Saturday, December 06, 2014

New Yale-New Haven Hospital helicopter equipped for critical care in the air

Yale New Haven Hospital's SkyHealth crew, Shawn Bowe, a flight paramedic, pilot Mike Kelley, and Ivonne Recupero, a flight nurse on the helicopter pad at Yale New Haven Hospital Thursday, December 4, 2014.


NEW HAVEN >> Yale-New Haven Hospital can now treat patients on the fly, as it transports them from another hospital.

Its new SkyHealth helicopter, an EC-135 chopper, allows a critical care nurse and paramedic to perform procedures in the air, rather than having to wait until the patient arrives at the hospital.

“When you’re talking about using the helicopter for critical-care patients, people think it’s all about speed,” said Dr. Evie Marcolini, medical director of SkyHealth. But it’s not about getting to the hospital faster. It’s really about being able to provide care during transport from one hospital to another.
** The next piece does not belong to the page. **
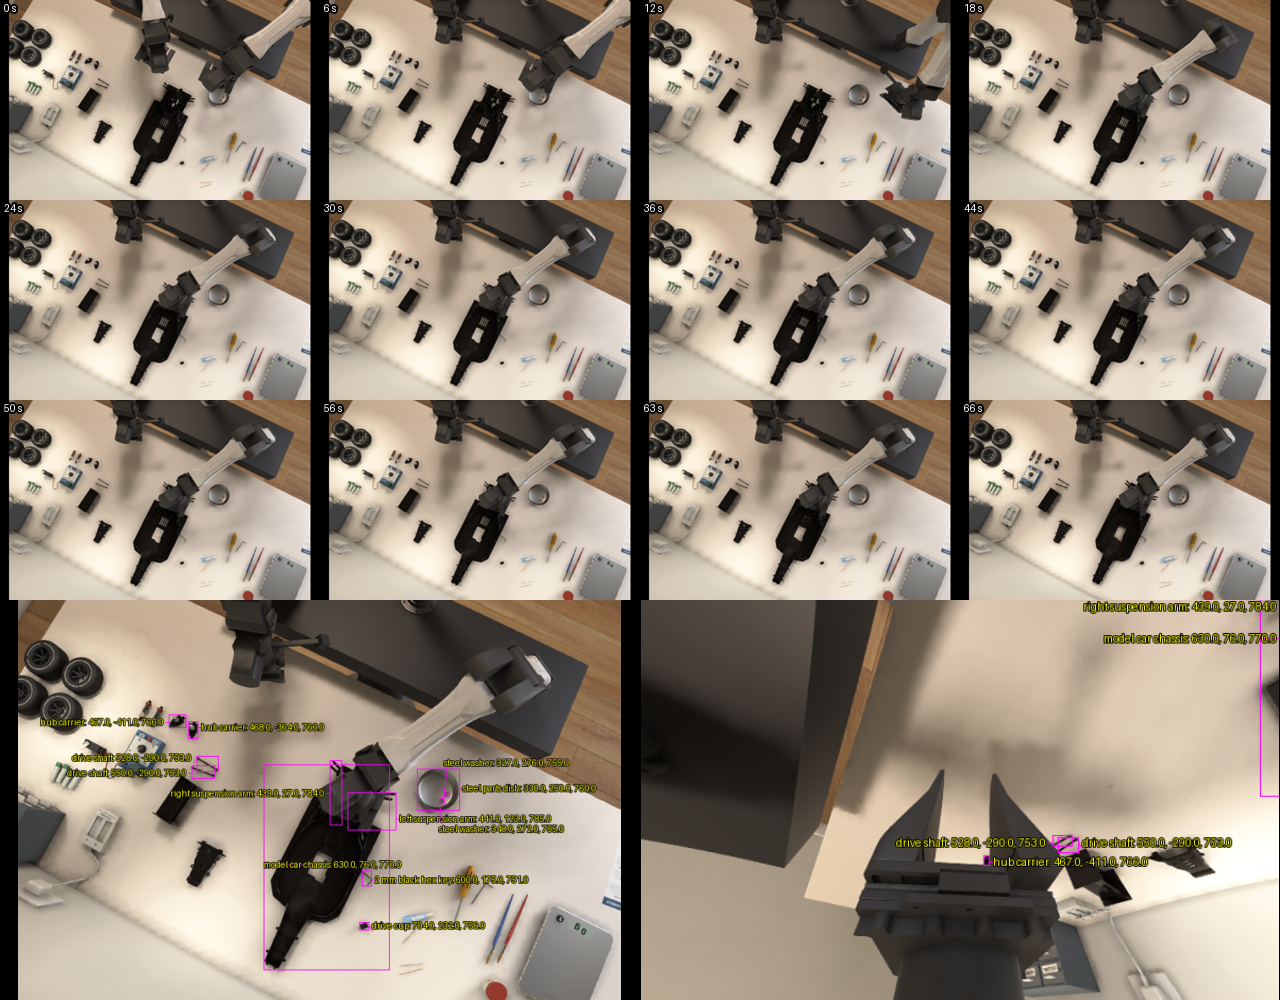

“If you take that patient in a ground-transport service … that’s over an hour’s worth of time where a patient doesn’t get that level of critical care,” Marcolini said.

With the copter, “You don’t have out-of-hospital time because the crew in the helicopter can do the same things as the [intensive-care unit] there or the ICU here,” Marcolini said. “When they’re not flying they work in ICU in emergency departments … It’s a higher level of care than our ground transport.”

Ambulance crews are unable to perform many procedures, such as managing ventilations, giving certain high blood pressure medications and transfusions that can be done inside the small but well-equipped helicopter’s cabin.

“We are flying about every other day, give or take,” said Don MacMillan, the coordinator of flight operations since SkyHealth took off in November. “Our main motivation was to provide that critical care that they would get here in the hospital [while] en route to our facilities.”

SkyHealth as an entity is less than two months old. It’s a partnership between the Yale New Haven Health System and North Shore-LIJ Health System on Long Island and transports patients to both Yale-New Haven and Bridgeport hospitals (Bridgeport is in the Yale New Haven Health System). Med-Trans of Lewisville, Texas, maintains the helicopter, provides the pilots and does the billing.

Med-Trans did not respond to a request for costs. A 2013 Stanford University study found that, for a hospital emergency helicopter to be cost-effective, it would have to have a 1.6 percent higher patient-survival rate than ground transport. Stanford’s report said the average cost of transport was about $6,500 in 2010.

“Last Friday, we had a patient with an aortic rupture that we transported,” said paramedic Shawn Bowe, although there was little need for in-flight care on that trip, he said.

Pilot Michael Kelley, an Army veteran, has more than 25 years of flight experience. During a short tour over the city from the top of the 13-story Yale-New Haven Hospital, the ride is smooth and quiet. It’s hard to tell when the helicopter has left the pad or when it’s touched down.

While it’s a tight fit, five people can fly along with a patient, who is brought onto and off the chopper through doors that open in the tail. “It’s built very nicely,” Kelley said. “It’s got redundant systems throughout everything.” It’s also got high-end GPS that “shows us where traffic is, where terrain is, where the weather is. It gives us full 360-degree awareness,” Kelley said.

So far, the helicopter has been used only to transport patients from one hospital, such as Lawrence and Memorial in New London, to Yale-New Haven or Bridgeport hospitals. Flights to the site of an accident or other medical crisis won’t be made for a while, Marcolini and MacMillan said.

“You could put a chest tube in if you went to a scene call,” said Marcolini, but the crew wants to get comfortable at “facility transfers” first.

The copter crew also can use the Y Access Line, so “any physician anywhere can call this hospital or any physician within the system and find a physician who will accept their patient,” MacMillan said.